When he died later that year, de Karłowska broke the news to Sophie.

Gaudier Card

One of the cards sent to Stasia from the Front by Henri Gaudier-Brzeska


The Bevans were very hospitable and Robert was once referred to as the ‘Maecenas of the Camden Town Group’ though nothing could have been further from the truth. The allowance from his parents allowed him to buy his friends’ work, effectively subsidising their own careers in a modest way. The annual inheritance that she received from her family also helped considerably, but that stopped in 1914. The situation was relieved in 1918 when Bevan inherited some money on the death of his father. Neither of the artists would have been in a position to support a family on the few works that they were able to sell during their lifetimes.

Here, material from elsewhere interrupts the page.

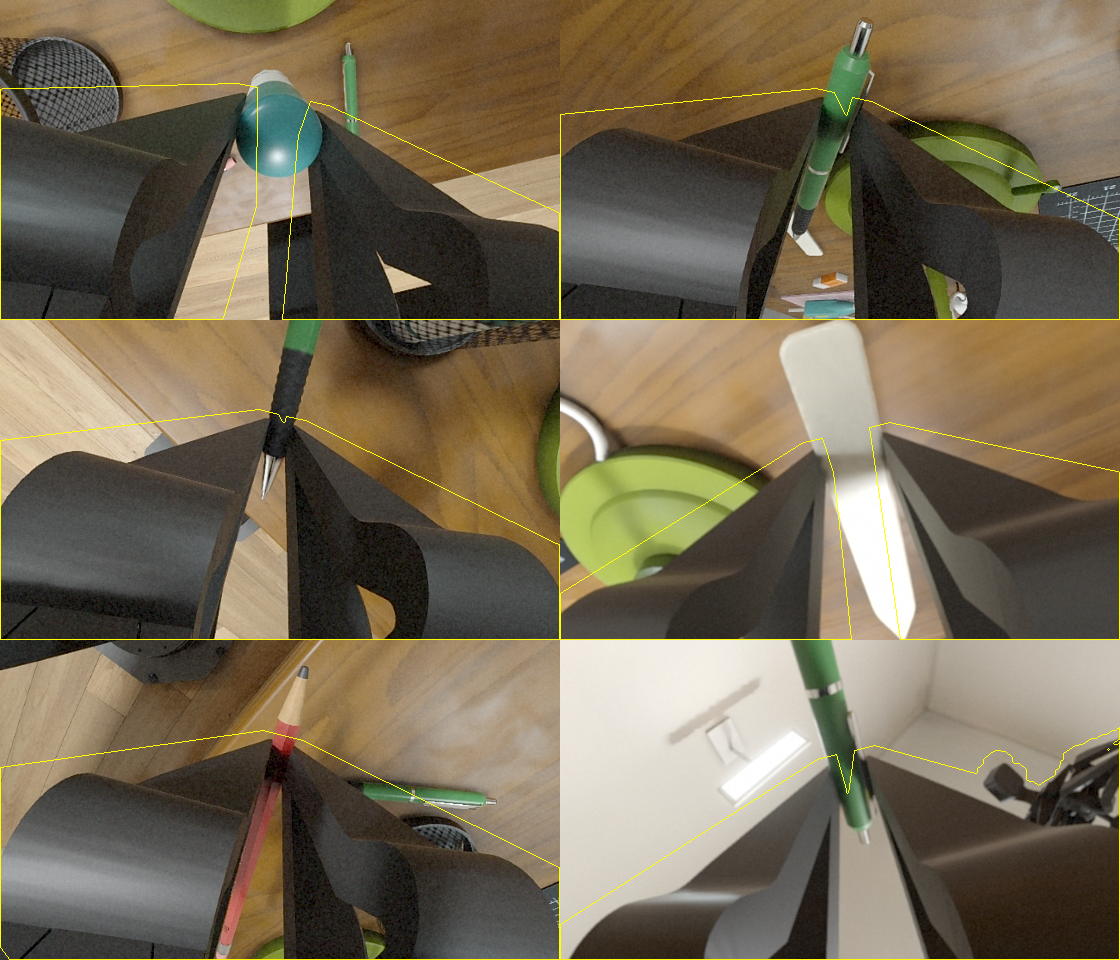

Despite the difficulty of making ends meet their marriage was a happy one, and Bevan’s son recalled:

‘It was certainly a marriage for love, and she proved to be the best kind of wife he could have chosen. She had considerable beauty and charm, and, while she was far from being an intellectual, she had a natural and endearing vivacity …’.

Adamson Road ca.1918

Stanisława de Karłowska. Adamson Road ca.1918. © Manchester Art Gallery


Stanisława (always known as Stasia) made a number of paintings of Swiss Cottage near to where they were then living (see above). She and her husband frequently went on painting expeditions together. They made regular trips to Poland, and to Somerset where they spent three summers (1912, 1913, 1915) in the Blackdown Hills.

Throughout her married life and following her husband’s death Stasia continued producing works of art. She exhibited with the Women’s International Art Club, soon after 1900. Originally it required members ‘to have studied in Paris, to be women and do strong work’. The requirements for membership were later redefined to include ‘all women artists whose work attains the necessary standard of artistic merit’.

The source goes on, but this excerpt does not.